Scott: "People thought we were nostalgic for a day gone by that we wished we could live in, but that was never the case really. We were interested in looking back to learn about where we are nowadays. I think that got lost, so on Do You Like Rock Music? there was a conscious decision to include stories from the time when the record was being made."

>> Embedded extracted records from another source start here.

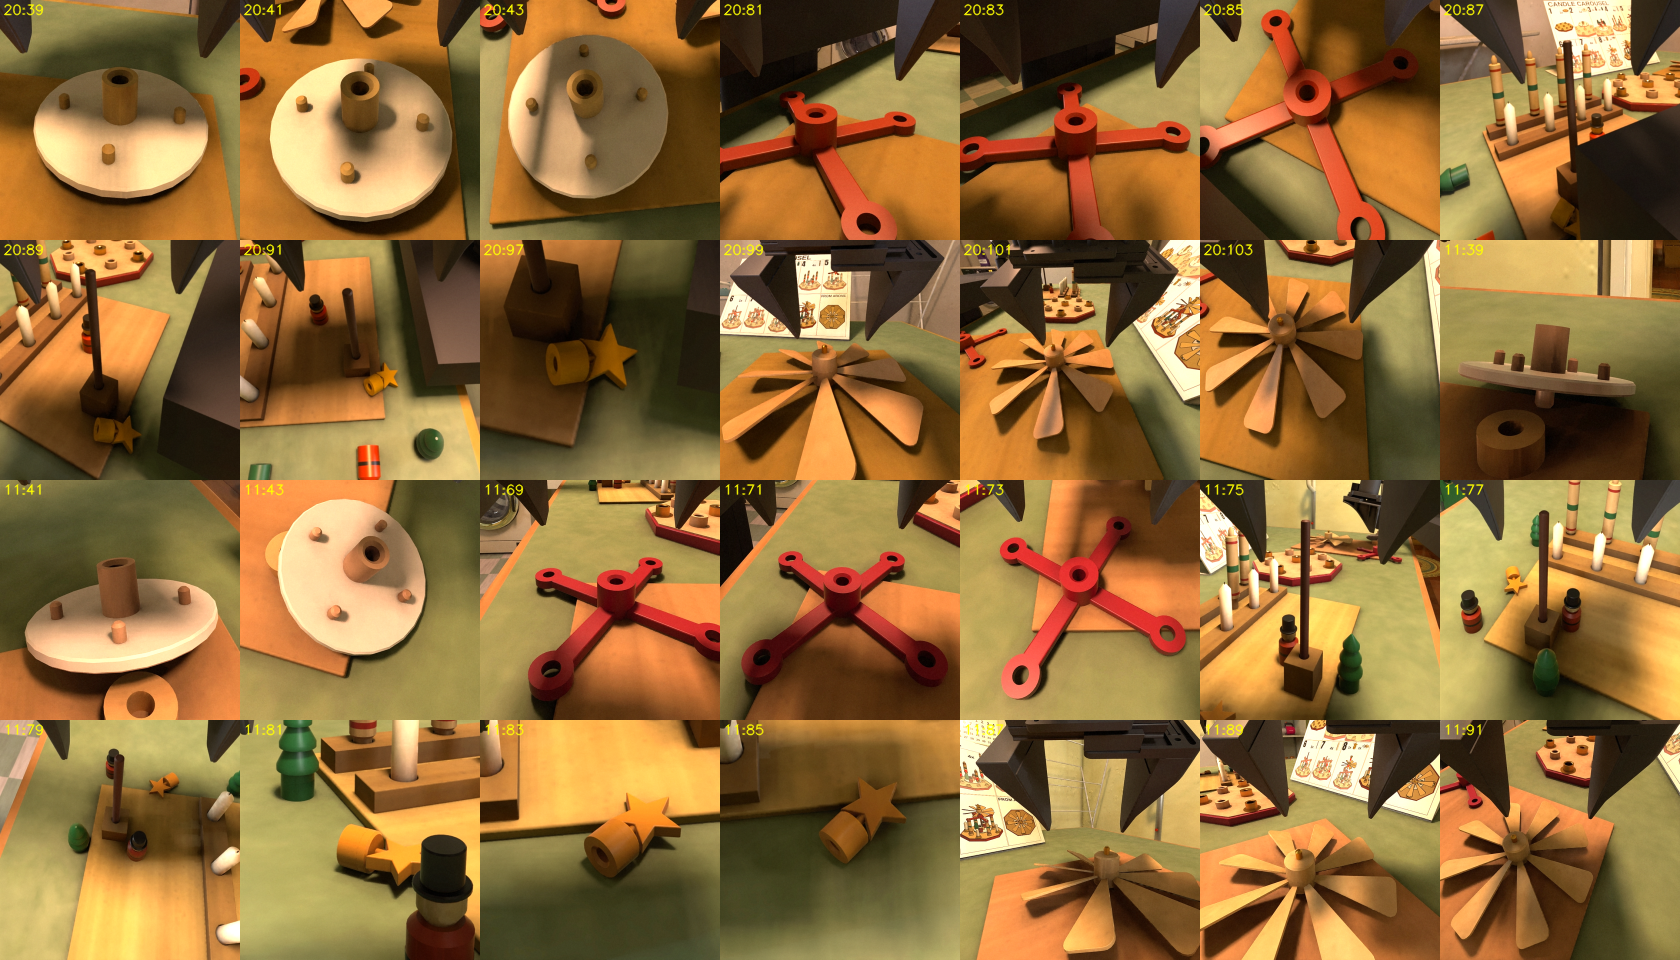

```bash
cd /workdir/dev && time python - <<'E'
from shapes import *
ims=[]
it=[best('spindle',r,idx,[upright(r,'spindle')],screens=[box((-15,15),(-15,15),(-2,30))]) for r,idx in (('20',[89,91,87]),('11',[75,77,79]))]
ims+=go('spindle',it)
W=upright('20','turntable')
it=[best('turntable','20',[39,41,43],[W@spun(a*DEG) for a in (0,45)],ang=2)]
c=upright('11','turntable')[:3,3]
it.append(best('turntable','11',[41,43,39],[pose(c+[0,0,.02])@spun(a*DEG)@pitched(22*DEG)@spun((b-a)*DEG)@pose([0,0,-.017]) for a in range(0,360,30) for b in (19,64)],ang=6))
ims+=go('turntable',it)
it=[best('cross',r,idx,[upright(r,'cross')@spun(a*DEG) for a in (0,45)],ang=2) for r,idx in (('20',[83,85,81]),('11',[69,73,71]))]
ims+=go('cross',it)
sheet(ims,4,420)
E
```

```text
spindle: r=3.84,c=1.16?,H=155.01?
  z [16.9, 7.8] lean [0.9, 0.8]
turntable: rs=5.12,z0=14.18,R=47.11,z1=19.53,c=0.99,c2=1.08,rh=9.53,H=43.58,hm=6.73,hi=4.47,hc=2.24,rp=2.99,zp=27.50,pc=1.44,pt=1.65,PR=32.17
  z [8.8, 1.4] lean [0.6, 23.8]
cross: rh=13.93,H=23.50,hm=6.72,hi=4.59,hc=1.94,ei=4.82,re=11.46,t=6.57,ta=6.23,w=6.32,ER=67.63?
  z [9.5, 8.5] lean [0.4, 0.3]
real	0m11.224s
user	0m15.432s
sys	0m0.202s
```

And what stories there are. Open Season was recorded in London, apparently while staying in a Travelodge. It must be hard to be inspired when the most exciting aspect of your accommodation is the effectiveness of your trouser press. While Martin and Scott refuse to criticise their sophomore effort, you can tell the protracted and wandering recording sessions that shaped Do You Like Rock Music? were a far more enjoyable experience:
S: "It was supposed to be an adventure, we just didn't know it was going to be an epic one."
Martin: "As you're going along through these experiences you want the record to echo this journey you've been on. You'll not be satisfied with anything boring."
S: "You do this thing for a number of reasons, and one of them has to be that you have to have fun. The last record wasn't the most fun record to make, so we decided to make that the primary objective above and beyond the music, hoping that it may, in some way, infiltrate the music."
M: "It's all about thinking of creative ways of working, and knowing there must be something better than going to London and working there. So from a cottage with an open fire in the New Forest, we went to a disused water tower near Ipswich..."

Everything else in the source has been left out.